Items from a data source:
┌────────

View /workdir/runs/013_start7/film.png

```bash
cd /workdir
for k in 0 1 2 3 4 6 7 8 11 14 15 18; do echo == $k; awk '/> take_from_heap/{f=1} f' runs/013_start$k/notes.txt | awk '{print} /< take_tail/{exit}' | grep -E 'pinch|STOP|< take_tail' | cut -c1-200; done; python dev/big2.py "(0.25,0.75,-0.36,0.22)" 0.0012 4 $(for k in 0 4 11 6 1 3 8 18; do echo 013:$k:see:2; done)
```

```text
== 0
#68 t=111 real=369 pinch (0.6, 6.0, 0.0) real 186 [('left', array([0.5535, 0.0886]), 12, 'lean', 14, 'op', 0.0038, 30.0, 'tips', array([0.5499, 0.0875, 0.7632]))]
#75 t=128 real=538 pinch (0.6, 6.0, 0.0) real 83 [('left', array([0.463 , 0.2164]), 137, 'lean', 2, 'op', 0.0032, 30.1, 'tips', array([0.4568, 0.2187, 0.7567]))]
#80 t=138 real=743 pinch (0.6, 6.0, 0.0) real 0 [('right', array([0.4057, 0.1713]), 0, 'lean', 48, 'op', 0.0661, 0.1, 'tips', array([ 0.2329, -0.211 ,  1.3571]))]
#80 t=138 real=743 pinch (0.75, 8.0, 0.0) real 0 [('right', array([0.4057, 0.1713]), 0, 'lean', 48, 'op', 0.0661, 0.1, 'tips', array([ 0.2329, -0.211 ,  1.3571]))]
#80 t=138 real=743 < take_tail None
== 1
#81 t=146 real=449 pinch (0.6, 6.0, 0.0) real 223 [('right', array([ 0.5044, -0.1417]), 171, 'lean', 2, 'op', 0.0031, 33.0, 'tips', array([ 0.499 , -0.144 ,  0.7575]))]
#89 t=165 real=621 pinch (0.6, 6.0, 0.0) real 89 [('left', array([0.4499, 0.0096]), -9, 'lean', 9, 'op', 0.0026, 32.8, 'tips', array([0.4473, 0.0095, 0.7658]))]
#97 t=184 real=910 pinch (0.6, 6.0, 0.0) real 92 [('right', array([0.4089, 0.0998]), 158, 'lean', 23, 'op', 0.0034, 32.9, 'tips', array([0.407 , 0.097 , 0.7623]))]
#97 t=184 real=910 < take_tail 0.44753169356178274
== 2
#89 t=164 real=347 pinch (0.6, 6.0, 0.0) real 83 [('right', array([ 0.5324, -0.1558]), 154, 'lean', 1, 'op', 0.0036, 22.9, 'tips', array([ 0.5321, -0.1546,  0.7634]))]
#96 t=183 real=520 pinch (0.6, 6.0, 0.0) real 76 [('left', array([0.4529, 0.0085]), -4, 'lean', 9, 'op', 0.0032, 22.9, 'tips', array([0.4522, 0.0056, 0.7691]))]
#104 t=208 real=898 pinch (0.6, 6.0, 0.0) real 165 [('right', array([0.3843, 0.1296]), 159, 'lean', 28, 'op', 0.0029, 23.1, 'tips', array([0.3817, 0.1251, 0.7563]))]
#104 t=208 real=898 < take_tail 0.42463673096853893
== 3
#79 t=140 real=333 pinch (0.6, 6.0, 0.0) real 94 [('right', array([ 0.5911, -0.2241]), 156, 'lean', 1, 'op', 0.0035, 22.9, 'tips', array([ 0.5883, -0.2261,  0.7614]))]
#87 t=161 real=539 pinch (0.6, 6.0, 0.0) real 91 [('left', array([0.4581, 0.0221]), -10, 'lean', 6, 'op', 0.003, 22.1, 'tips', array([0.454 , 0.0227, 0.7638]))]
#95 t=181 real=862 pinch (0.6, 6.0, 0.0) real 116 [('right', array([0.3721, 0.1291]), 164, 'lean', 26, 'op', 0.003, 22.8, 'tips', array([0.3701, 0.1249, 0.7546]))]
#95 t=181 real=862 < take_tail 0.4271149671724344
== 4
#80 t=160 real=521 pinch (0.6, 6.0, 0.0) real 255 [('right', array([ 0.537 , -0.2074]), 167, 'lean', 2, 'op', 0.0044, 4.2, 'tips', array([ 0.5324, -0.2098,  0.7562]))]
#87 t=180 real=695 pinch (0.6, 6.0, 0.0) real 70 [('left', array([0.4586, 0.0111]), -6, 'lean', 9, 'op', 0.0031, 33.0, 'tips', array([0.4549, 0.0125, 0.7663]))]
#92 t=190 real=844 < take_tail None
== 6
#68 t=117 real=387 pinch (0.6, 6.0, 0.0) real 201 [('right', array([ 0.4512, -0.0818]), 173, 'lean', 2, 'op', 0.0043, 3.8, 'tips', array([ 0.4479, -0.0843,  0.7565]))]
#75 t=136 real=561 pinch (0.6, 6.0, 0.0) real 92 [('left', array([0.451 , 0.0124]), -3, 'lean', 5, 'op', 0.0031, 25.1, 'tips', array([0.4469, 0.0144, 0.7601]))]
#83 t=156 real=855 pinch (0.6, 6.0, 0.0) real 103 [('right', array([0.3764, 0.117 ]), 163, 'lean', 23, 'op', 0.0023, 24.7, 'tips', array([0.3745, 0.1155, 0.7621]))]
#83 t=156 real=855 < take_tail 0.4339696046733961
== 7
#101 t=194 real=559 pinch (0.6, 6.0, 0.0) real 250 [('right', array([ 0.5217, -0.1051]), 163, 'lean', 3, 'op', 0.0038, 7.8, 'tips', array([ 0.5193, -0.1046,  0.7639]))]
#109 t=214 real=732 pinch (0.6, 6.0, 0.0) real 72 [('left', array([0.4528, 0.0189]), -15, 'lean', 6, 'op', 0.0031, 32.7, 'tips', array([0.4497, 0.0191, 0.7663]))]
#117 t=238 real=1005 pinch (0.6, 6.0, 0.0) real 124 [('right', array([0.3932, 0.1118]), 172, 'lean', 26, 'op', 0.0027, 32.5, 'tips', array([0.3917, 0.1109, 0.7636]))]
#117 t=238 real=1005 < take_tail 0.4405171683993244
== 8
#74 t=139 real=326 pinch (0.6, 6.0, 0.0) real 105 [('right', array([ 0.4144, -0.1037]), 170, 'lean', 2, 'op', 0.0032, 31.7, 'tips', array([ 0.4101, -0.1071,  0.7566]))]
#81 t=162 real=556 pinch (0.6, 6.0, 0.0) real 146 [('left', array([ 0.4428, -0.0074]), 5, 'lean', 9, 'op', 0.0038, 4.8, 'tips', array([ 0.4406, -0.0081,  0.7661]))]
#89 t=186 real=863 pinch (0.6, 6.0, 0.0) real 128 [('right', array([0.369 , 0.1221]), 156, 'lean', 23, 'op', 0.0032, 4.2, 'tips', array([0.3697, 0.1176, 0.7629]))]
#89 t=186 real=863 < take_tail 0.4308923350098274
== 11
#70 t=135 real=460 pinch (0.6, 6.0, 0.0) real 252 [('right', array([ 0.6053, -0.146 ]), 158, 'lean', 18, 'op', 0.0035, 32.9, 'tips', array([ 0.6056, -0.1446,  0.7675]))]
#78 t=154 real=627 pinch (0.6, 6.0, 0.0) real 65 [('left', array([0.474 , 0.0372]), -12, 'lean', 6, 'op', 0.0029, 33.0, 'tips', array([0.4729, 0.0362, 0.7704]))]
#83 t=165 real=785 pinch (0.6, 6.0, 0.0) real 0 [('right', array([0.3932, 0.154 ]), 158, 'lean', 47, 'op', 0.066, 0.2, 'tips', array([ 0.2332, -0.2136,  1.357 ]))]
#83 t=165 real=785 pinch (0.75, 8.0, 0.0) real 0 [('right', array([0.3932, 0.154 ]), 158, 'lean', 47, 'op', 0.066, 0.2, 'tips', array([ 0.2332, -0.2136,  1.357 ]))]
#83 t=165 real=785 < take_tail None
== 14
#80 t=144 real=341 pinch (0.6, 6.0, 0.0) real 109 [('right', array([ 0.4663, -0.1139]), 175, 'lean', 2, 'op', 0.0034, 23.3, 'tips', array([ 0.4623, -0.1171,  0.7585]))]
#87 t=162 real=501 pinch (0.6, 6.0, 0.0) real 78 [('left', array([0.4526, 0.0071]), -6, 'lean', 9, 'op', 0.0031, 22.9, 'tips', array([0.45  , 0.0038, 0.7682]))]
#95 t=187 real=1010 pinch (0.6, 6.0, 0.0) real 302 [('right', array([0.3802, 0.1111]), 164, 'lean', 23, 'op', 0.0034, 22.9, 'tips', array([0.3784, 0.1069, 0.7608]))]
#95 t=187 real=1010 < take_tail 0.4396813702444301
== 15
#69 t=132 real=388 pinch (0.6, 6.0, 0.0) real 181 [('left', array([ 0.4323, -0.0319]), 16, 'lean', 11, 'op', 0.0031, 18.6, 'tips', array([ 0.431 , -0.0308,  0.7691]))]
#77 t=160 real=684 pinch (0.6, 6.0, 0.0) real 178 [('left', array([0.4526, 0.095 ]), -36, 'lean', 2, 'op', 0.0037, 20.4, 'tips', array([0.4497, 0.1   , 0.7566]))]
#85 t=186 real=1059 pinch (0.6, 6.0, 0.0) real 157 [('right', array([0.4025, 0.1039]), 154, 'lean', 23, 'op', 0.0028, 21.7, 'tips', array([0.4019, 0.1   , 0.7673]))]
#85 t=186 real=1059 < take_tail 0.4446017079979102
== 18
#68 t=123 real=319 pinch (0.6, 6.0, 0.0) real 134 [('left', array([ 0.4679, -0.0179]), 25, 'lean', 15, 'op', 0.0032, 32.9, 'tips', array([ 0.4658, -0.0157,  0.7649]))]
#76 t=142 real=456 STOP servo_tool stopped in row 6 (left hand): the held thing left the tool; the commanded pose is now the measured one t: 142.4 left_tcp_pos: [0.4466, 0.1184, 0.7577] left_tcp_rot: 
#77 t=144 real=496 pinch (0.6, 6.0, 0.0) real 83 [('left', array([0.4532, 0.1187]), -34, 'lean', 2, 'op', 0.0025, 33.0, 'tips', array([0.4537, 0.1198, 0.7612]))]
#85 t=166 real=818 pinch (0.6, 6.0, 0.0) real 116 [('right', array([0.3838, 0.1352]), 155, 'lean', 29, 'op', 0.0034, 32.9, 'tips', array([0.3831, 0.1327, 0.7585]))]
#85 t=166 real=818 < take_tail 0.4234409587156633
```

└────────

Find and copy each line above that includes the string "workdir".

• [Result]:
View /workdir/runs/013_start7/film.png
cd /workdir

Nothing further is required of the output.